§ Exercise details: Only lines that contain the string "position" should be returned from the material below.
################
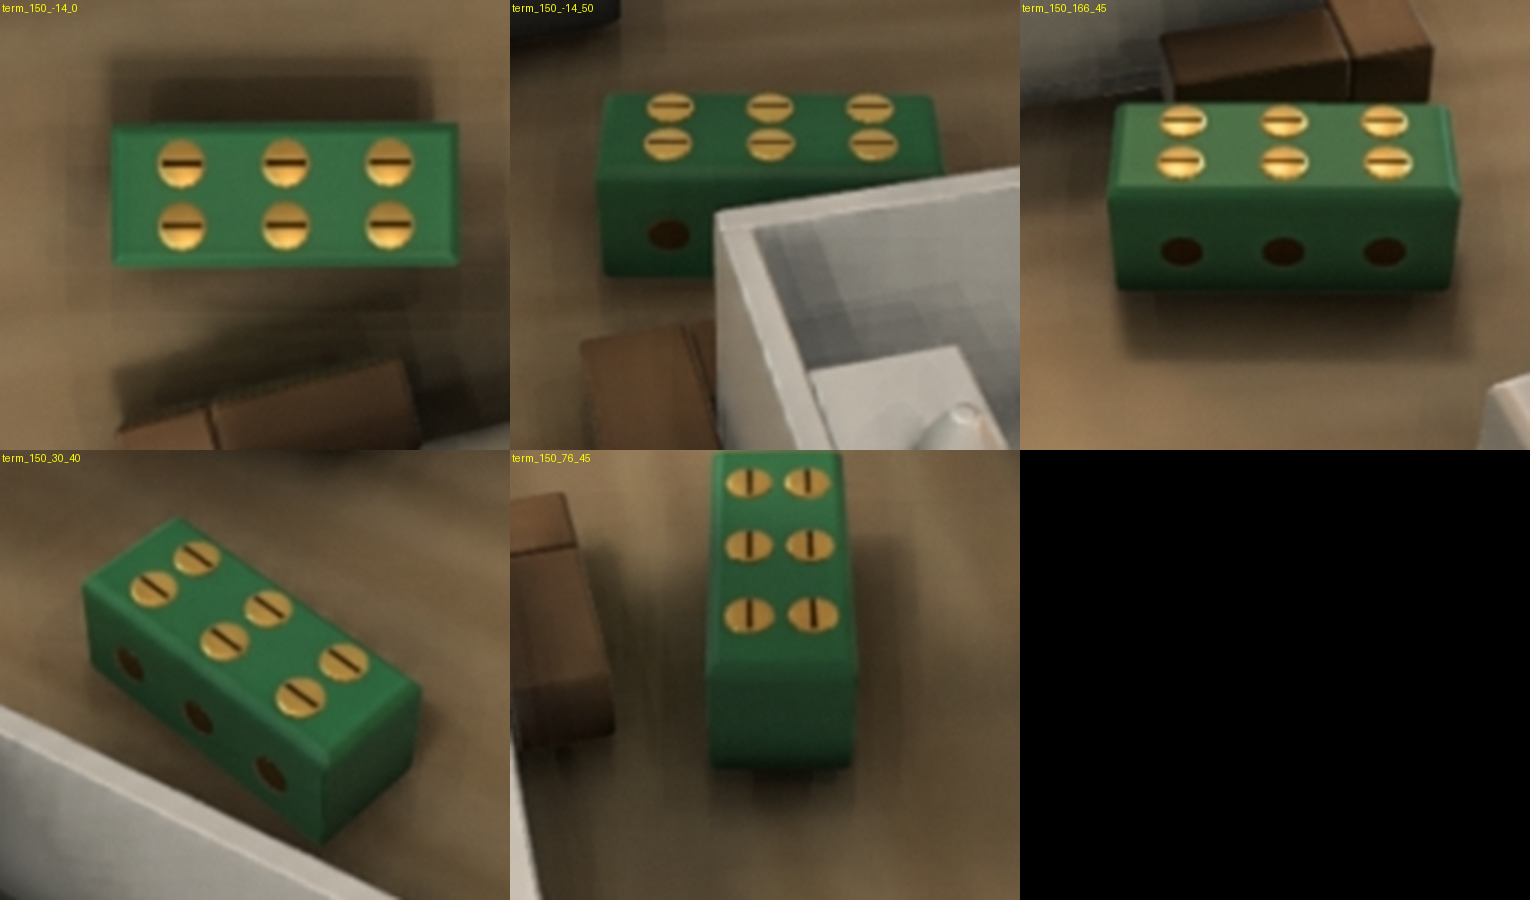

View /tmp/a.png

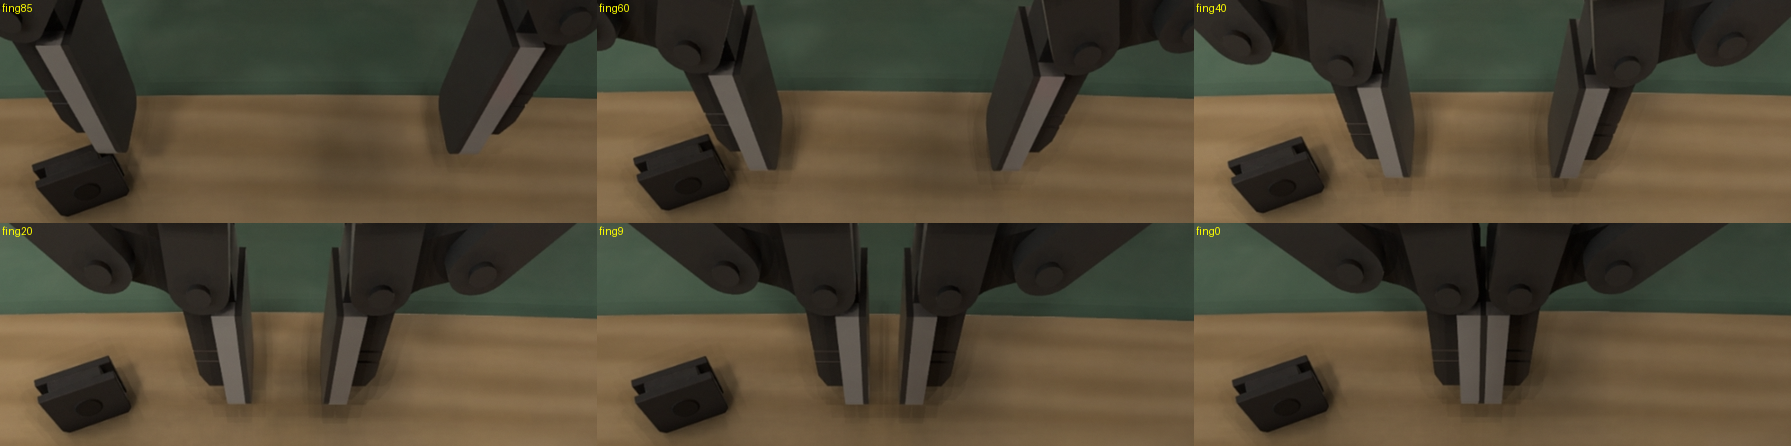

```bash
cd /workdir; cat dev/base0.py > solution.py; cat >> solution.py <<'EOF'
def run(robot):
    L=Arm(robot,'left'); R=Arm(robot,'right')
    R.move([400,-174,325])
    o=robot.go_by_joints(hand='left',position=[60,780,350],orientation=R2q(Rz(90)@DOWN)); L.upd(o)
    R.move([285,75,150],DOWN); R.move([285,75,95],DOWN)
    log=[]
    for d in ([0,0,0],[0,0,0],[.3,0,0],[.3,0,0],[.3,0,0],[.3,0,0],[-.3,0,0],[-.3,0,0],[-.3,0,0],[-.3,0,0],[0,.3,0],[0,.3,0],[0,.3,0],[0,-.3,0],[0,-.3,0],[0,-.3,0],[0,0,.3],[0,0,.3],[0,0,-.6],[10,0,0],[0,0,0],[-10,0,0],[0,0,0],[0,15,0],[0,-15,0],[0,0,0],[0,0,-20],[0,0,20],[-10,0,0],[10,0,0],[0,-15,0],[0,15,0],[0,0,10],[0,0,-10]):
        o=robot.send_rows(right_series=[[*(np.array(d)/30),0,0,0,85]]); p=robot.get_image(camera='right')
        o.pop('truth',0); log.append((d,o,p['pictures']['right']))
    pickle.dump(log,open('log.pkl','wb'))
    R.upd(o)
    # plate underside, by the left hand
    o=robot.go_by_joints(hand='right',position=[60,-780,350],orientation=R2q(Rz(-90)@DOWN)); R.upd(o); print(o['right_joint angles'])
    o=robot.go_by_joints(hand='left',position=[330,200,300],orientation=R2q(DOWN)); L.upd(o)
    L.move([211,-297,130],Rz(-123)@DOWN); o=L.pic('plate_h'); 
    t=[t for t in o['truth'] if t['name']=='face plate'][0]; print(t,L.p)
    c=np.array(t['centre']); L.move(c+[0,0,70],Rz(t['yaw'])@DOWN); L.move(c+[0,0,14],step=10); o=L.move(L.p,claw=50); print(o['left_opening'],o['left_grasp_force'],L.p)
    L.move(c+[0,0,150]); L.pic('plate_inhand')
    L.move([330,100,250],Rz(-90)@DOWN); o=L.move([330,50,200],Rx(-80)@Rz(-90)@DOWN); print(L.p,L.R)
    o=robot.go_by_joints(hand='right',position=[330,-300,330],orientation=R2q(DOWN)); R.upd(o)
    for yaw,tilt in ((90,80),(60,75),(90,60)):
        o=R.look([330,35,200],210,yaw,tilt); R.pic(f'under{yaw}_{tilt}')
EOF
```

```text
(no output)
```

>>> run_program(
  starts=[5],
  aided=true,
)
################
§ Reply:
    o=robot.go_by_joints(hand='left',position=[60,780,350],orientation=R2q(Rz(90)@DOWN)); L.upd(o)
    o=robot.go_by_joints(hand='right',position=[60,-780,350],orientation=R2q(Rz(-90)@DOWN)); R.upd(o); print(o['right_joint angles'])
    o=robot.go_by_joints(hand='left',position=[330,200,300],orientation=R2q(DOWN)); L.upd(o)
    o=robot.go_by_joints(hand='right',position=[330,-300,330],orientation=R2q(DOWN)); R.upd(o)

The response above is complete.